À l’origine, Isabelle Vincent était de la distribution, Pascale Desrochers l’a remplacée. Comment on prend possession d’un personnage quand on a déjà vu une autre actrice l’interpréter ?
« J’ai vu la pièce qui m’avait énormément plu et énormément touché. Après, je suis allé chercher 4-5 romans de Mavrikakis. J’étais moi-même une personne en deuil à ce moment-là, donc c’était comme des médicaments (…). Après est arrivée la proposition de Luce Pelletier que je fasse le rôle qu’Isa avait créé. Ils m’ont donné la captation vidéo que j’ai commencé à regarder 15 minutes, et j’ai arrêté parce que j’avais le vertige. C’était tellement prodigieux ce que je voyais (…). J’ai lu le texte, je sais pas combien de fois (…). je ne suis pas Isabelle, ça s’appelle de l’interprétation, donc faut que je rentre dans cette forêt de mots, que je me joigne à l’orchestre et que ça paraisse pas que quelqu’un remplace », mentionne Pascale Desrochers.
Vous étiez en tournée de trois spectacles dans le Bas-Saint-Laurent. Dans vos vies chargées, comment entrer une tournée dans l’horaire ?
« On s’y prend d’avance, très tôt le théâtre nous demande telle période, est-ce que vous avez des indisponibilités ?, puis ont essaies de dire non pendant ces six semaines-là pour être libre. Une équipe va appeler pour regrouper des dates, c’est vraiment du travail », explique Sylvie de Morais-Nogueira.

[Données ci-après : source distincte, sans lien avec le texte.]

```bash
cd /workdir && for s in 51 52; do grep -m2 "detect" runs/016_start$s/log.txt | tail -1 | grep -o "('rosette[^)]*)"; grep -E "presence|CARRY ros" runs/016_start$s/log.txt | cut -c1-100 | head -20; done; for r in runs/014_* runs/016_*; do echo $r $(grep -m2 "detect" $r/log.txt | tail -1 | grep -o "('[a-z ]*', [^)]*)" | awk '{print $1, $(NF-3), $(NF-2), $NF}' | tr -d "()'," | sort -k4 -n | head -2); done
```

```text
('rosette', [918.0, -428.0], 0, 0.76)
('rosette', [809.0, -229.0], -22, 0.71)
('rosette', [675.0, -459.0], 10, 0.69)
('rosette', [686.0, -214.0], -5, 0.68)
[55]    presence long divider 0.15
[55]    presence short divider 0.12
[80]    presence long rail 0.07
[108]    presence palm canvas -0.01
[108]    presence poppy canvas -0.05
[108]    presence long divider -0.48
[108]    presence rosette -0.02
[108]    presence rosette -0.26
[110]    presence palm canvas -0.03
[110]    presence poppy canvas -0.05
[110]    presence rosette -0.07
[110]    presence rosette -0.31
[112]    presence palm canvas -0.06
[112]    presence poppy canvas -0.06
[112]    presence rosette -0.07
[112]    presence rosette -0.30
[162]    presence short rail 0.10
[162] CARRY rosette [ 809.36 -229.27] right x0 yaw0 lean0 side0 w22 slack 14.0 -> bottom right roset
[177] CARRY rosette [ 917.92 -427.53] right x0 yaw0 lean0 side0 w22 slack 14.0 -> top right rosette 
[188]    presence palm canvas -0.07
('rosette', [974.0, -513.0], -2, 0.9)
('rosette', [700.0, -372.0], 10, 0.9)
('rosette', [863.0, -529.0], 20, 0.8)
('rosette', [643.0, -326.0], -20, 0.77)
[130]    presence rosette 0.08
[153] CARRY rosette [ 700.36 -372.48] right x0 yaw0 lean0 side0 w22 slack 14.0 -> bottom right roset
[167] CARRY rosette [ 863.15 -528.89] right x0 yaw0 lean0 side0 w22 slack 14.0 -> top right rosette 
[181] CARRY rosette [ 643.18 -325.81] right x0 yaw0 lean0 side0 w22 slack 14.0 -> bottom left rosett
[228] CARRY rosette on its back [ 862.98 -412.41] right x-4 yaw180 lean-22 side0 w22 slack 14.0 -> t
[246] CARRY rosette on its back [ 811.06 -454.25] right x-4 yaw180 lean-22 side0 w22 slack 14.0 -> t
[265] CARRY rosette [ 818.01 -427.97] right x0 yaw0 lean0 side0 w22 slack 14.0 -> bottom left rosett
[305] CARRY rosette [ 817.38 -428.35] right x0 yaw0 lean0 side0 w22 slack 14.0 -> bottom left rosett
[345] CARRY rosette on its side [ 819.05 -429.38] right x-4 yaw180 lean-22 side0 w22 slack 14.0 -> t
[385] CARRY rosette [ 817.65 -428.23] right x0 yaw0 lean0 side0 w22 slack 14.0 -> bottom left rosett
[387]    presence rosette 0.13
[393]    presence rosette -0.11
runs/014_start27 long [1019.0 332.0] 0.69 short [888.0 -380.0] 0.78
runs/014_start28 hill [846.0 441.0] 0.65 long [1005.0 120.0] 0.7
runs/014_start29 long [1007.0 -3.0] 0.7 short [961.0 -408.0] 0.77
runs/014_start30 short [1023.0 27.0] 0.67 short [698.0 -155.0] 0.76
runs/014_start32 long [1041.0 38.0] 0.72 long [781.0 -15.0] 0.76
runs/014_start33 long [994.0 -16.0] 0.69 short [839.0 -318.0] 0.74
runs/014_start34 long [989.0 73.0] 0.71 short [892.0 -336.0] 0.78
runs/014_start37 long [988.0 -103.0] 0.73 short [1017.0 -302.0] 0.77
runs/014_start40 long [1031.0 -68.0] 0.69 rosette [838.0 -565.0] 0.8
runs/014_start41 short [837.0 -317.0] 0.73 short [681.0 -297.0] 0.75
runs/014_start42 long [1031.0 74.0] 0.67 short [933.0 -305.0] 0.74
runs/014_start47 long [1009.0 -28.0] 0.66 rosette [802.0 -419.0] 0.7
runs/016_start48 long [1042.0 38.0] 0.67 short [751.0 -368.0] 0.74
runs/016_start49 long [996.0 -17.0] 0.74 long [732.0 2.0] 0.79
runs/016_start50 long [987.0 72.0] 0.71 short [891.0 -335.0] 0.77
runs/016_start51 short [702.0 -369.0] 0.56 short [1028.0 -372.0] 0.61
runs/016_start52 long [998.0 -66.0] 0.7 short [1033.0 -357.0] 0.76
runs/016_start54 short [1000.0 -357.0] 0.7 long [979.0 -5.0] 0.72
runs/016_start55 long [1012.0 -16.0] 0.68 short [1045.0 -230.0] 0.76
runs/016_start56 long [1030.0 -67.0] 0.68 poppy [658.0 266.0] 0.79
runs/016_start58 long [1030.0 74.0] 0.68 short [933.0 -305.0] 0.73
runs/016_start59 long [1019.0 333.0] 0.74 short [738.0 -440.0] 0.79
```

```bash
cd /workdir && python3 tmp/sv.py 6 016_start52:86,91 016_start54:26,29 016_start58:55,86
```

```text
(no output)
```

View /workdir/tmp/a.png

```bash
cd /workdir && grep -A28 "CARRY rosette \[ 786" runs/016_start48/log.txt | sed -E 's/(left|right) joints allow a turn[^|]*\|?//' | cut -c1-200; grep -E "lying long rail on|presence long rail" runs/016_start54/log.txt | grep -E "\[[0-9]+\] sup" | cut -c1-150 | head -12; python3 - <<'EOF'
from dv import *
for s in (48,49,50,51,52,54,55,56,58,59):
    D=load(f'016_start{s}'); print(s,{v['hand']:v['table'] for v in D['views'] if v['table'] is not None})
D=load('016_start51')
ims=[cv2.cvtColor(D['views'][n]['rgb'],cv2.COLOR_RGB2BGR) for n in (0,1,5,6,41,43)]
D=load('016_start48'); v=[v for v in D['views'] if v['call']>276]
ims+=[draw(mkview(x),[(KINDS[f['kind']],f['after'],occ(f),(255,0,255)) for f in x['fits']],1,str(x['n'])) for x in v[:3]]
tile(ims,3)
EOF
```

La distribution a conclu l’entretien en exprimant le bonheur d’avoir joué dans La Matapédia.
« Je pense que c’est la première fois de ma vie que je jouais à Amqui, j’ai pas fait tant de tournées que ça de ma vie de théâtre, mais quand même. J’avais aucune idée c’est quoi le public d’Amqui. Est-ce qu’il y a vraiment des gens qui sont intéressés à venir voir cette pièce ? Je suis agréablement surprise de voir que ç’a été une salle … » – Catherine Proulx-Lemay.
« … enthousiaste » – Lou-Vincent Desrosiers.
« Il y a des dames qui ont tant aimé ça qu’elles nous suivent demain soir à New Richmond » – Sophie Faucher.
« Pour vrai, elles vont venir ! » – Pascale Desrochers.
« Ça, ça me bouleverse » – Sophie Faucher.
« Puis faut que ça reste, faut que ça dure. Des gros shows comme au TNM, c’est peux être plus difficile à tournée, mais les shows qui peuvent voyager comme ça, c’est une chance qu’on a de pouvoir faire vivre ce spectacle dans le temps, puis aussi de le faire voir au plus de gens » – Catherine Prouxl-Lemay.
« C’est de la nourriture la culture. D’avoir ça, d’entendre ces mots-là, c’est précieux » – Pascale Desrochers.